La donazione dopo la “morte cardiaca” o a “cuore fermo” (DCD) può essere eseguita solo con la disponibilità dell’Ecmo, un macchinario uguale a quello donato recentemente all’Ospedale di Pistoia dalla Fondazione Caript per la cura dei pazienti con arresto cardiaco refrattario. Il dottor Girardi ha sottolinea che “L’aspetto relazionale con le famiglie nel contesto donativo e il loro coinvolgimento attraverso informazioni continue e puntuali in tutti i tipi di donazione sia di organi, come in questo caso, ma anche di tessuti è il presupposto fondamentale per creare quel clima di fiducia e di affidabilità necessario anche a noi sanitari per poter lavorare con ancor più motivazione”.

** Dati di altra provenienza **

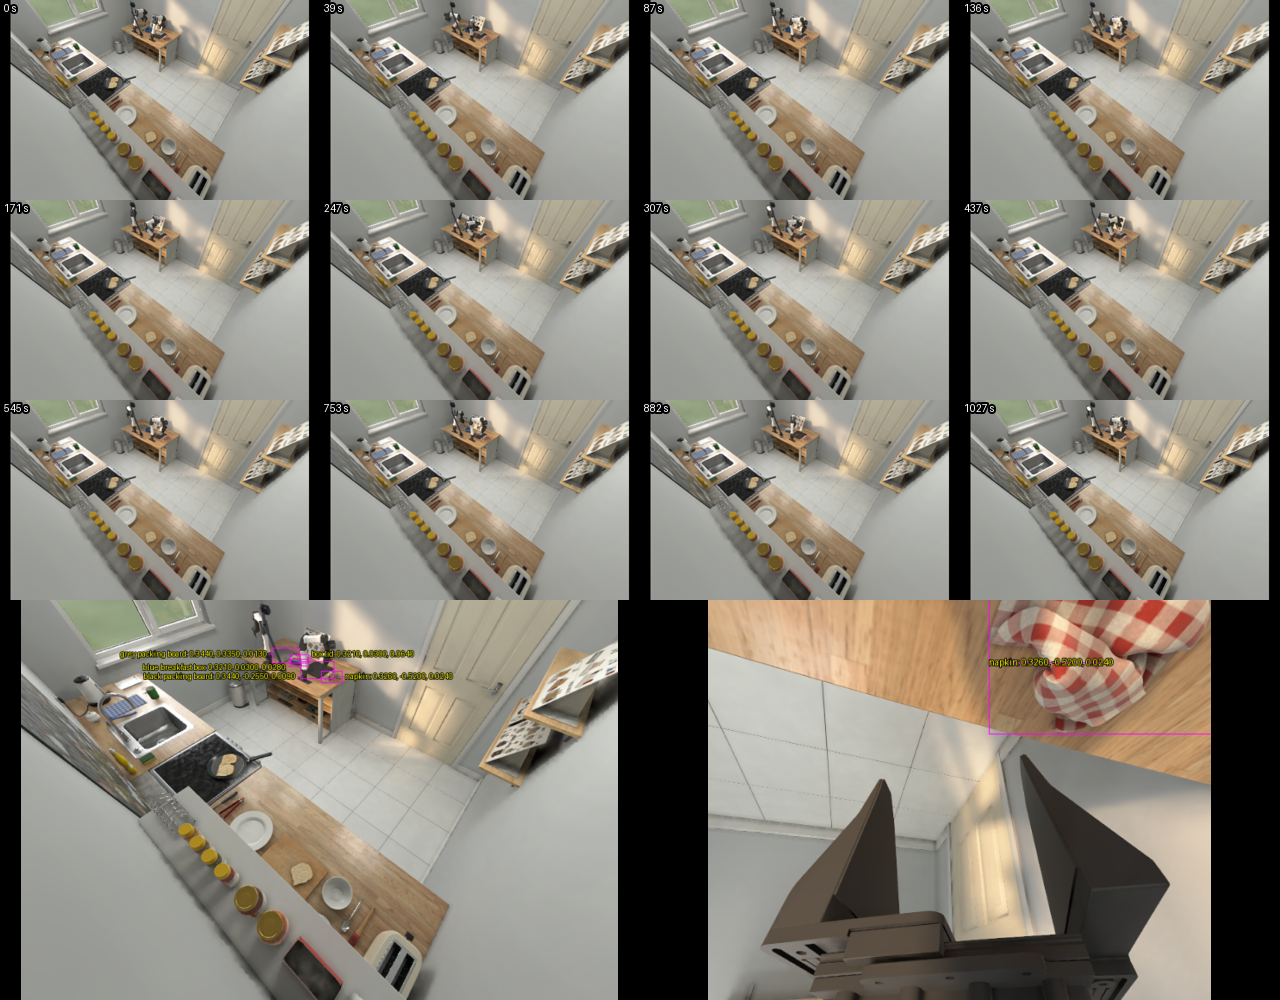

“E’ stato un risultato importante, sia dal punto di vista medico, che umano - ha aggiunto Michelagnoli - soprattutto pensando che è la prima volta che questo avviene a Pistoia. I nostri medici rianimatori, tra cui in particolare le dottoresse Chiara Gasperini e Giovanna Bracciotti, insieme con l’equipe infermieristica della rianimazione e del blocco operatorio si sono formate per questo tipo di percorso e tutti hanno messo una gran cura e attenzione perché si potesse realizzare. Ringrazio anch’io in particolar modo la famiglia del donatore, che ha dimostrato fin da subito una particolare consapevolezza e determinazione a dar prova nei fatti di senso etico e di solidarietà sociale”.